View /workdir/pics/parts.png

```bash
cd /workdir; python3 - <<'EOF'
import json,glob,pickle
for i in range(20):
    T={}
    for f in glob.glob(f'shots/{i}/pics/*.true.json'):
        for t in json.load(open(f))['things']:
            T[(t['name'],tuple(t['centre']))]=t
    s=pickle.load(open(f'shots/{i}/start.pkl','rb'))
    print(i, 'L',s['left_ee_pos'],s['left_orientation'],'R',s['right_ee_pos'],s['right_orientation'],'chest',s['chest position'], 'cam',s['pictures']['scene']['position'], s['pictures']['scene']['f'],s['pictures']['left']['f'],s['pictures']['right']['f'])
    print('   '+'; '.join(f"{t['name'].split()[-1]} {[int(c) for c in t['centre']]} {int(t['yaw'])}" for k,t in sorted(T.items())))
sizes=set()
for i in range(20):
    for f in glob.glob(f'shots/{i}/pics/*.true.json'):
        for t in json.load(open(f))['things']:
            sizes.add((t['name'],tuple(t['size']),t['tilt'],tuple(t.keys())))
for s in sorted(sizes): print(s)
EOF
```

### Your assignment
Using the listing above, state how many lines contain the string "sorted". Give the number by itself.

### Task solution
2